В контексте всеобщего пресыщения кураторство – не просто модное словечко. Кураторство – это осмысление мира.
Однако как мы дошли до такой жизни?
1. Долгий бум всего
На момент своей смерти в 1792 году Ричард Аркрайт – сын портного, не имевшего средств даже на то, чтобы отправить ребенка в школу, – был богатейшим в Британии не-аристократом. Его состояние – 500 тысяч фунтов – считалось бы огромным по любым меркам, но в эпоху низкой социальной мобильности было вообще неслыханным. Как же скромному уроженцу Престона удалось скопить такое богатство? Ответив на этот вопрос, мы поймем, откуда взялись проблемы переизбытка. Аркрайт ни много ни мало – отец промышленной революции, которая фундаментальным образом изменила ход истории и в которой следует искать корни нынешнего перенасыщения.
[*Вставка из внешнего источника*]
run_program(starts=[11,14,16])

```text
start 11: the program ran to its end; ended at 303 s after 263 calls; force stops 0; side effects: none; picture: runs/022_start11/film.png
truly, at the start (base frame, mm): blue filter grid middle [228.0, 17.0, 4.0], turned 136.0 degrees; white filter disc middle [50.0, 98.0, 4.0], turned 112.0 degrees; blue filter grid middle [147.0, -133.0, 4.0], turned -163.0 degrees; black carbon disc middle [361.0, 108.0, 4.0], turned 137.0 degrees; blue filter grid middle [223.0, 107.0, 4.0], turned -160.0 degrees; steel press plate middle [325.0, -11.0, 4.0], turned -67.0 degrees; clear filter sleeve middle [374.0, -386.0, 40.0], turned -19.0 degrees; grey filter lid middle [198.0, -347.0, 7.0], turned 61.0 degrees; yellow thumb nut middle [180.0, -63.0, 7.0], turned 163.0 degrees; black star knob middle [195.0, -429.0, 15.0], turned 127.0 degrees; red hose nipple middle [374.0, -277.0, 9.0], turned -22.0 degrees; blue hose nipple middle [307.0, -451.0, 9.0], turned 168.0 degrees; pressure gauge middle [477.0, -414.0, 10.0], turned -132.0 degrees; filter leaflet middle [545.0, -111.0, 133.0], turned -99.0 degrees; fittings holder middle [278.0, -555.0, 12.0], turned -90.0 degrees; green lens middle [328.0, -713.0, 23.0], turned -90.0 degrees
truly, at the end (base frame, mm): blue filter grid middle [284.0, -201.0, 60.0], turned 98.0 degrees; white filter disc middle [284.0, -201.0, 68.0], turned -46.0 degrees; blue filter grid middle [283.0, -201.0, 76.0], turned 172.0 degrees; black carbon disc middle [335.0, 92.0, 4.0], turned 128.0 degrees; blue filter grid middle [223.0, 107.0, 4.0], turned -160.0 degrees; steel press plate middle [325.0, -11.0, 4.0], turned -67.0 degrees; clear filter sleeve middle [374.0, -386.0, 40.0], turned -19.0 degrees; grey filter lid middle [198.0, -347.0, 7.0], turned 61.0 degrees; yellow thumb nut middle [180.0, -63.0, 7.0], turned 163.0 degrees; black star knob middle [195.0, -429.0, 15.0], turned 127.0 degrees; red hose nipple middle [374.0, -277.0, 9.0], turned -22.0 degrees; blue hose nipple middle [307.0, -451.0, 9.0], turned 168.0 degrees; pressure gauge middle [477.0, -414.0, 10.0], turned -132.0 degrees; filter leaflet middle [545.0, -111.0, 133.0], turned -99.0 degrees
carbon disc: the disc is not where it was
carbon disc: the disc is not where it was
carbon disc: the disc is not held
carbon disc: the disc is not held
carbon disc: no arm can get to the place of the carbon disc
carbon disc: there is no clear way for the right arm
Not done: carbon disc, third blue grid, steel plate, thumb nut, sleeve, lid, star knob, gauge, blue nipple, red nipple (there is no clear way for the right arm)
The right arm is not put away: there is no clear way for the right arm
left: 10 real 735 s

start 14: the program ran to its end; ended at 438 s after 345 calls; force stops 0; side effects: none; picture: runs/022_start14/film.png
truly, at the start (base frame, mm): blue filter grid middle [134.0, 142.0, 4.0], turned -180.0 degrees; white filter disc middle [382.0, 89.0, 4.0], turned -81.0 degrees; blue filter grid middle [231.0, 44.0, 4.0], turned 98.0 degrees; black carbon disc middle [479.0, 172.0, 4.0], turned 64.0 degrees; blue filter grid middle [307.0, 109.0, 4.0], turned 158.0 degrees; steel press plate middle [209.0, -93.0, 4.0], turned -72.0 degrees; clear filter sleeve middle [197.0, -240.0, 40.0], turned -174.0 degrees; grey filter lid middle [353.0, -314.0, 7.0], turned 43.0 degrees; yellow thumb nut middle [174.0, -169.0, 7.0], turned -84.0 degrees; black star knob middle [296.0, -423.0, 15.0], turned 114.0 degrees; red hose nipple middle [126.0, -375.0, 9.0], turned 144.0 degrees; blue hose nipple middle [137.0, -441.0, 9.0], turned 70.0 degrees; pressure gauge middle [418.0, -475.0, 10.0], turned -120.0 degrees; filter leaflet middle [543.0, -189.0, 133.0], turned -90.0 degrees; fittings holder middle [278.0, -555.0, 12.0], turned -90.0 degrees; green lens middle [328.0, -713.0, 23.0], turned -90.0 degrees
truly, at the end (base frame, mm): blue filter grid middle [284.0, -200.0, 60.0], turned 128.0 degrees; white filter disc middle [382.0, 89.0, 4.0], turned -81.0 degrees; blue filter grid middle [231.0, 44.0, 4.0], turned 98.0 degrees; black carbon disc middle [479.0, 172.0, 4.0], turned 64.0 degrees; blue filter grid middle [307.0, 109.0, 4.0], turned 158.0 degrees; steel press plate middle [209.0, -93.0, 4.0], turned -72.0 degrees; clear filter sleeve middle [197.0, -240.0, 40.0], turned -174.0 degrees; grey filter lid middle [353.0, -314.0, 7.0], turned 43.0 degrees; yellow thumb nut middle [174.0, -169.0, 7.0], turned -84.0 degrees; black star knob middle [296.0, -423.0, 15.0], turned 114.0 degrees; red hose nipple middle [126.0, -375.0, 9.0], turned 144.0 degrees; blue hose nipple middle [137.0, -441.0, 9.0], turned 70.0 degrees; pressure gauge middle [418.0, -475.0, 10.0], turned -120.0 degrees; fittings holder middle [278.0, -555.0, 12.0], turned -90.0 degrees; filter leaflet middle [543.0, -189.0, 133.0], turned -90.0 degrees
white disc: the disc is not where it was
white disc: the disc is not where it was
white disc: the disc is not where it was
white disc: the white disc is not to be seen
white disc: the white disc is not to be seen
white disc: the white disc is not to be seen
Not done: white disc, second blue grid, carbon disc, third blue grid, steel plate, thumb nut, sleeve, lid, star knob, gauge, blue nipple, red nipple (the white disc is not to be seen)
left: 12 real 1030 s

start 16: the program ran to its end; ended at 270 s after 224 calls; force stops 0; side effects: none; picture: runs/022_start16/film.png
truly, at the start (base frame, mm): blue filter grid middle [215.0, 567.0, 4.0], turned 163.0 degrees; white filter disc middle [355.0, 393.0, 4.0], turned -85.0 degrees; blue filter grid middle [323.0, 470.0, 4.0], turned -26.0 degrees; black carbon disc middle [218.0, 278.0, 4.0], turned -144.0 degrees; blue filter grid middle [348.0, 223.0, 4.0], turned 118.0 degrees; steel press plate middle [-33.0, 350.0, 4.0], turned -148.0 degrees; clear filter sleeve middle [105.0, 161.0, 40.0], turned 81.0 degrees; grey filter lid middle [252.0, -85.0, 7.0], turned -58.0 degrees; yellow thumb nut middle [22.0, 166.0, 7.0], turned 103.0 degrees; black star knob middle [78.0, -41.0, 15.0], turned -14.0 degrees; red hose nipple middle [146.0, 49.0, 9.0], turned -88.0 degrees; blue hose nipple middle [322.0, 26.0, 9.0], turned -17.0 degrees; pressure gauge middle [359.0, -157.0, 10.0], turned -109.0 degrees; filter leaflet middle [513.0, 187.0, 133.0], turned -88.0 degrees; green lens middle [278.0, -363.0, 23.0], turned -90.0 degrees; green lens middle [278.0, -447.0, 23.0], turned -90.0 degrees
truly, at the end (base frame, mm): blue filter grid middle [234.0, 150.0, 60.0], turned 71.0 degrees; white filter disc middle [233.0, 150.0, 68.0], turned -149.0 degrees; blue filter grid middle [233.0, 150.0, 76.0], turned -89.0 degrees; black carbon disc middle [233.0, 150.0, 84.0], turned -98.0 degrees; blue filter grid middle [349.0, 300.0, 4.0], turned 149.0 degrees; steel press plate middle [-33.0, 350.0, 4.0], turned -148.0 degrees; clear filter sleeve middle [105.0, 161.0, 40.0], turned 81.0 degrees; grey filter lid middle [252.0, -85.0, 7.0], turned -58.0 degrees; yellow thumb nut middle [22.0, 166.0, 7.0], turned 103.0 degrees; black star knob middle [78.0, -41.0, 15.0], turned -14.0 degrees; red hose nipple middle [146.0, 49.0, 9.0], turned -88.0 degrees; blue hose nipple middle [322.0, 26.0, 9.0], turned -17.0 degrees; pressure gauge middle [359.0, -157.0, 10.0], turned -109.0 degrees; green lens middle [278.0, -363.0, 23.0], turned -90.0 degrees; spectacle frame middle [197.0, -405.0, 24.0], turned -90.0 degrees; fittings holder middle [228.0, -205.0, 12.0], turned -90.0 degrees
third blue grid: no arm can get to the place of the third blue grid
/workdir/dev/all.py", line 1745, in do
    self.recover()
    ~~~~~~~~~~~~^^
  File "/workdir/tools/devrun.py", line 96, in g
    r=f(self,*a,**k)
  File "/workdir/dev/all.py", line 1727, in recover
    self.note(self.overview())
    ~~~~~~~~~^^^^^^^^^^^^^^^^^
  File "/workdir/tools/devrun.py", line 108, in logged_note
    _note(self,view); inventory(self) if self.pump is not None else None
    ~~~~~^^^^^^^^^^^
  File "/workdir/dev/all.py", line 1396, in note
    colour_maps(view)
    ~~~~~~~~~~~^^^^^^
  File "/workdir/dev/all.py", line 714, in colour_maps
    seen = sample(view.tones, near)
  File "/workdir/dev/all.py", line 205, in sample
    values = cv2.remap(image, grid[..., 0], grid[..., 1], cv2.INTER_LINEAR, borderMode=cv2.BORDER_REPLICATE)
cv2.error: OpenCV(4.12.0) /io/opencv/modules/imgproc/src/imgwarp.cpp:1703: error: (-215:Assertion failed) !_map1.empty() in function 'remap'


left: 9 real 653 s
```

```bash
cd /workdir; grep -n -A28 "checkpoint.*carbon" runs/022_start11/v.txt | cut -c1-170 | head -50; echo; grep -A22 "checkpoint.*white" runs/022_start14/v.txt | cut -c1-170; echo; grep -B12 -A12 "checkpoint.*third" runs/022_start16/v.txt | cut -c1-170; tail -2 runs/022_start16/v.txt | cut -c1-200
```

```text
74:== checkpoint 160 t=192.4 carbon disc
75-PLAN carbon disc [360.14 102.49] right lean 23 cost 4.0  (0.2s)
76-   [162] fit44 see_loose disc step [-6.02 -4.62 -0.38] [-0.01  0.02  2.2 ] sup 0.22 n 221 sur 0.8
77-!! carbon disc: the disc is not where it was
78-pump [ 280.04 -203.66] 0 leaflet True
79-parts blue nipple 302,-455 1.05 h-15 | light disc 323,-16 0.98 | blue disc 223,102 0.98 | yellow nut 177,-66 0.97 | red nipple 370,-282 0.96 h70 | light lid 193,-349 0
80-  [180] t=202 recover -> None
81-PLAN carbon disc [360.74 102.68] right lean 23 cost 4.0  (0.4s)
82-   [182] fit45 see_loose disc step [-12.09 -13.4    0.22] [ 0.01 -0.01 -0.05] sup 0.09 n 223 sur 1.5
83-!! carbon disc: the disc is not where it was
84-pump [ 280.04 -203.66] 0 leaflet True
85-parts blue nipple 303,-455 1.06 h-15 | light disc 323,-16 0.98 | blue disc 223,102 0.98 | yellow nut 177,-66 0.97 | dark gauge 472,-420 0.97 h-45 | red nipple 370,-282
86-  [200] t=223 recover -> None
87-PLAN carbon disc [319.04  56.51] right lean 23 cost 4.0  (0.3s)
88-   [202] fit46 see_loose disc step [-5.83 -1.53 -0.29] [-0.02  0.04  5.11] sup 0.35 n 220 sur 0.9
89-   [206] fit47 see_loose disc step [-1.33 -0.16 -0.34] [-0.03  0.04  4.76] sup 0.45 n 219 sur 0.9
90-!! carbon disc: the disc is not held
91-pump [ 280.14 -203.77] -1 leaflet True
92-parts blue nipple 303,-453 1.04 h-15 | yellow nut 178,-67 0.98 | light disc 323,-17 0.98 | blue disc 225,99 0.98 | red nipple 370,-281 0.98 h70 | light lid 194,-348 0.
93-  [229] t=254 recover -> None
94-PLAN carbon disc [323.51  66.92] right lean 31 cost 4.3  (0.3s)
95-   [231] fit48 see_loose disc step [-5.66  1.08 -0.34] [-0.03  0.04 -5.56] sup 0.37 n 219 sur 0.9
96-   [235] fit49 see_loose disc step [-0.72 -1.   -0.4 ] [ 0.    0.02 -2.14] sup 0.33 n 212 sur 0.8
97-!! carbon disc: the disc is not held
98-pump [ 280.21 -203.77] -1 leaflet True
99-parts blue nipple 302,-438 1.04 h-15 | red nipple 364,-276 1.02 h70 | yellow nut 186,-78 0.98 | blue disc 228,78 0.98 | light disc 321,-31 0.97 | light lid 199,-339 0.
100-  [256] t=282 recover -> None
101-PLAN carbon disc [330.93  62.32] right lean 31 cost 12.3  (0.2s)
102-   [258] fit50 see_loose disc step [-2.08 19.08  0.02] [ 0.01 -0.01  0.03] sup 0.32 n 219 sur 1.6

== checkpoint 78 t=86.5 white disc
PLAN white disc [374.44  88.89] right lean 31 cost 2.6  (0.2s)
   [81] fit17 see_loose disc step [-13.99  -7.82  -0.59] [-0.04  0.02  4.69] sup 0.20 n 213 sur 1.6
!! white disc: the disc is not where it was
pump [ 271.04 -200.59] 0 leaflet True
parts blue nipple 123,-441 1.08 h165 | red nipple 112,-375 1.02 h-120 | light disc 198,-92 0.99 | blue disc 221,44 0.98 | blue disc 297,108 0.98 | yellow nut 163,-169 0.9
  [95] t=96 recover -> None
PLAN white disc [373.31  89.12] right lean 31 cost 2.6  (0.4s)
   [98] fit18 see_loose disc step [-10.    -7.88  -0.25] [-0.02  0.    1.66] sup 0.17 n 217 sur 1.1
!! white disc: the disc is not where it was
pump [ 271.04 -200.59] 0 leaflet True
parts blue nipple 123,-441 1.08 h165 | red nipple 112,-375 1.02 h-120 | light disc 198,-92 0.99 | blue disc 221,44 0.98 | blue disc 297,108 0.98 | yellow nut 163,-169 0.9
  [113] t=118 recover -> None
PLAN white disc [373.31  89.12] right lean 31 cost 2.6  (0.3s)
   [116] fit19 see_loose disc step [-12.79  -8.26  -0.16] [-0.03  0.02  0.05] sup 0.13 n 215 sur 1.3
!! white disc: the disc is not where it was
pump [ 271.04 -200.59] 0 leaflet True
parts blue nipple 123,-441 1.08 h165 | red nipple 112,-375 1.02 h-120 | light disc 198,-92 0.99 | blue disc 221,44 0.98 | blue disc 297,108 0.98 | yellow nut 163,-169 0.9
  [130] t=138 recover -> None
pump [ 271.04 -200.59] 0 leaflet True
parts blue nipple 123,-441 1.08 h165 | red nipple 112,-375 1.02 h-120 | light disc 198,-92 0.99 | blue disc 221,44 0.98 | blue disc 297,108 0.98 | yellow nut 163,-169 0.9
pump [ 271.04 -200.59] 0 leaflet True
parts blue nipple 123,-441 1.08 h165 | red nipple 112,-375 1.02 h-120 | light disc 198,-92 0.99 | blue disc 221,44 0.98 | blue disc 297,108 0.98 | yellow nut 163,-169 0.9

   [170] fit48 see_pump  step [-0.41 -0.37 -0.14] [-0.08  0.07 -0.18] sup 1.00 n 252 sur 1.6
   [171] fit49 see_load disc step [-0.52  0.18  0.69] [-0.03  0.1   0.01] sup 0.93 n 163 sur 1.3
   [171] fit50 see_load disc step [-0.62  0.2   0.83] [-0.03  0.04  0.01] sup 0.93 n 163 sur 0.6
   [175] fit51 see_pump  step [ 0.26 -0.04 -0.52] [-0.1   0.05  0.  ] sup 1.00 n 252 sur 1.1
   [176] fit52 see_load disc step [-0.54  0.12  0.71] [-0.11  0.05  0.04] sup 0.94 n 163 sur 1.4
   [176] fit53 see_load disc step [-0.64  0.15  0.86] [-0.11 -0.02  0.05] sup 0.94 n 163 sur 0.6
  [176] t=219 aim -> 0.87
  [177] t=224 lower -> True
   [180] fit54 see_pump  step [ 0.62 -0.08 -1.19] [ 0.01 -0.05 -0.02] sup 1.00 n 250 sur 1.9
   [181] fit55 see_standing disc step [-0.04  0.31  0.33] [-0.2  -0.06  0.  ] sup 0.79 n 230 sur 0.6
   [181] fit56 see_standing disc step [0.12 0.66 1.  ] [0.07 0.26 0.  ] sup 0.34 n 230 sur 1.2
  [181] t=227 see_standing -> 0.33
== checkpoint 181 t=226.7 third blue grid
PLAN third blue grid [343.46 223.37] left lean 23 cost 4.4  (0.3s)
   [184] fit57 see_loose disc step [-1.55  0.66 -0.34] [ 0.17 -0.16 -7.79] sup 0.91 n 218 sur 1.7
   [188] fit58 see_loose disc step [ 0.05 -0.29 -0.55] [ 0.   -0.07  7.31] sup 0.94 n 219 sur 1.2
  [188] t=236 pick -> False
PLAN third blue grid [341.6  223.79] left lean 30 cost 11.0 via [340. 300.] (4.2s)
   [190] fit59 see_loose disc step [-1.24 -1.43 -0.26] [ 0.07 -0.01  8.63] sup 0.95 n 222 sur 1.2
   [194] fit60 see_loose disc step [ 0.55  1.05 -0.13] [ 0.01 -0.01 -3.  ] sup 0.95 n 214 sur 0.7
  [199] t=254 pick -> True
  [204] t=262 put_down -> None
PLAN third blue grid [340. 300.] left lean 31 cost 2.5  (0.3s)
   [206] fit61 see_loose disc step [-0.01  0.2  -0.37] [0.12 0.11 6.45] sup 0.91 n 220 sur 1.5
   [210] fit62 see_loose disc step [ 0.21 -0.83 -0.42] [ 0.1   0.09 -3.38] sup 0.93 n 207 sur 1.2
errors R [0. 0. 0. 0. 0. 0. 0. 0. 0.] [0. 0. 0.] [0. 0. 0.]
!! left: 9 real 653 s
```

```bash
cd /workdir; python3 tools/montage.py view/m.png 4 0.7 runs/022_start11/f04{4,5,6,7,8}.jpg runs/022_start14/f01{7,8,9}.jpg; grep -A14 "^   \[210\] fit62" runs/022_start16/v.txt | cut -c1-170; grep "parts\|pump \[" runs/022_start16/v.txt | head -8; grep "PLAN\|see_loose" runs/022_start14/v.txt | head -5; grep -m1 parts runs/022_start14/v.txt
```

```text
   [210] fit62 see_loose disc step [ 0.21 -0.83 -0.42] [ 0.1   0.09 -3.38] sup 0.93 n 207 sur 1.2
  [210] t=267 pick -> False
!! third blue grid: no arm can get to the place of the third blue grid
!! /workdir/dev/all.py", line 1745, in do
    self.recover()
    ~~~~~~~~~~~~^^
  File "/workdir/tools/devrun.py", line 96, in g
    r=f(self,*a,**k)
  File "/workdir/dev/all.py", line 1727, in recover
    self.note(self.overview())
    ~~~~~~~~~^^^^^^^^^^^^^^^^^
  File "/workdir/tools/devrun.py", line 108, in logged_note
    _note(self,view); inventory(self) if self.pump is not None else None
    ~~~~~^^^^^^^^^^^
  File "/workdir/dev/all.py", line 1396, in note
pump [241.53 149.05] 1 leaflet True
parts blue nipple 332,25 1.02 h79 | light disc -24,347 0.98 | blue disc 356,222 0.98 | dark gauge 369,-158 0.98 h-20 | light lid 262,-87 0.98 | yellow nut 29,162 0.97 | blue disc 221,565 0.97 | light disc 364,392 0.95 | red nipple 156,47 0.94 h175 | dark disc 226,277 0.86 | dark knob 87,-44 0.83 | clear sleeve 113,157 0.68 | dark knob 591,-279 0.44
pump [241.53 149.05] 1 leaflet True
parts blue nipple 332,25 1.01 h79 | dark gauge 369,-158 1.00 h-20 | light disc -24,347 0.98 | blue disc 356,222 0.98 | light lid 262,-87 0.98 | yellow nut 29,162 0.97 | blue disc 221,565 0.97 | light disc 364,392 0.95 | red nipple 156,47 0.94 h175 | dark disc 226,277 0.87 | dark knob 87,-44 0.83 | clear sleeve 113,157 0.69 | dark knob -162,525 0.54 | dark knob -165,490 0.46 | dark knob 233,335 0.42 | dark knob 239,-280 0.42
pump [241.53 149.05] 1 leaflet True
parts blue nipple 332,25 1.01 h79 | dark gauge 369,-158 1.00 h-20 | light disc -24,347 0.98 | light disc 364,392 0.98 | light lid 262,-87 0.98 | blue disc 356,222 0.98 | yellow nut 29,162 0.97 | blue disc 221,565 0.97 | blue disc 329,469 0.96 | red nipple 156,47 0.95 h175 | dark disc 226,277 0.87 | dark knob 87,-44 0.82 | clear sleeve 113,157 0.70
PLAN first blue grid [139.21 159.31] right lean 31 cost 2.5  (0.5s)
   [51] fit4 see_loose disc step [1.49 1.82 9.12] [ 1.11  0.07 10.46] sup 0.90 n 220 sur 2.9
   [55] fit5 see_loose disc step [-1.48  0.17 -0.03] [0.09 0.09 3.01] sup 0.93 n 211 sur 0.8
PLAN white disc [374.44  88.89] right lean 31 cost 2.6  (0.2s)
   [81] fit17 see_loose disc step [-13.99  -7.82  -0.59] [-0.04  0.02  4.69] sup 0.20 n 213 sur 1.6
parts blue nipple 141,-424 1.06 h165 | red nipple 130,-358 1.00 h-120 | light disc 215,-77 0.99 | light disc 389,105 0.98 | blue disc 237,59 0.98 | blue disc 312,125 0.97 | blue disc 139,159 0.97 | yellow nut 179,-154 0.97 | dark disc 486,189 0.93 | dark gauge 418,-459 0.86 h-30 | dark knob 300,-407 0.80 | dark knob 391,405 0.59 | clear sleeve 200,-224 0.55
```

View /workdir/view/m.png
Текстиль – важнейшая составляющая доиндустриальной экономики. Одежда нужна всем, но ее производство – процесс очень трудоемкий. Рубашка до изобретения промышленных технологий стоила очень дорого – по нынешним деньгам не менее $ 3500 (или £ 2500), притом что сегодня в каком-нибудь дешевом магазине мы можем купить ее за несколько долларов{13}. Трудность для покупателя заключалась вот в чем: хотя английский хлопок отличался высоким качеством и был относительно дешев, трудозатраты на то, чтобы сделать из хлопковых волокон нитки, были запредельны. В результате одежда и другой текстильный товар были редки и дороги. Тогда это вообще было в порядке вещей: жизнь людей определял недостаток. Покупка одной рубашки требовала значительных расходов, и это накладывало соответствующий отпечаток на годовой бюджет семьи.
Аркрайт был среди тех, кто увидел здесь возможность. Ланкаширский ткач и плотник Джеймс Харгривс однажды опрокинул свою прялку и, увидев, как она продолжает вращаться на боку, сообразил, что если бы можно было веретено из вертикального положения переводить в горизонтальное и обратно, то работа спорилась бы быстрее, чем если бы то же самое делал человек. Благодаря этой идее к 1764 году была разработана механическая прялка «Дженни» – хрестоматийный пример, как благодаря механизации человек усовершенствовал ручной труд и совершил революцию в производительности. Поставив такие прялки в ряд, можно было увеличить общую выработку.
Аркрайт пошел другим путем. Прирожденный предприниматель, он вложил огромную сумму – 12 тысяч фунтов – в разработку технологий, запатентовав в 1769 году собственную прядильную машину, а в 1775-м – чесальную. «Уотерфрейм», прядильную машину Аркрайта, приводила в действие речная вода, а для кручения материала использовалась система валов, дававшая крепкую нить, обеспечить которую «Дженни» была не в состоянии. Аркрайт, однако, занимался не только технологиями. Чтобы реализовать их потенциал, ему понадобилась новая форма организации труда – фабрика. В 1771 году в Кромфорде (графство Дербишир) Аркрайт начал собирать все элементы воедино – новую запатентованную технологию, армию рабочих, фабрику, построенную специально под размещение оборудования, спроектированную и привязанную к местности так, чтобы обеспечить максимальную производительность, и распорядок рабочих часов, которые были обусловлены не естественным освещением, а функционированием машин (начиная с 1772 года они работали круглосуточно). Аркрайт даже построил жилье и обеспечил перевозку рабочих на фабрику, создав тем самым прообраз промышленного города. Прядильная машина была проста в эксплуатации и выдавала высококачественный товар. К 1785 году на фабрику дали паровую энергию: промышленный переворот приближался к своему апогею.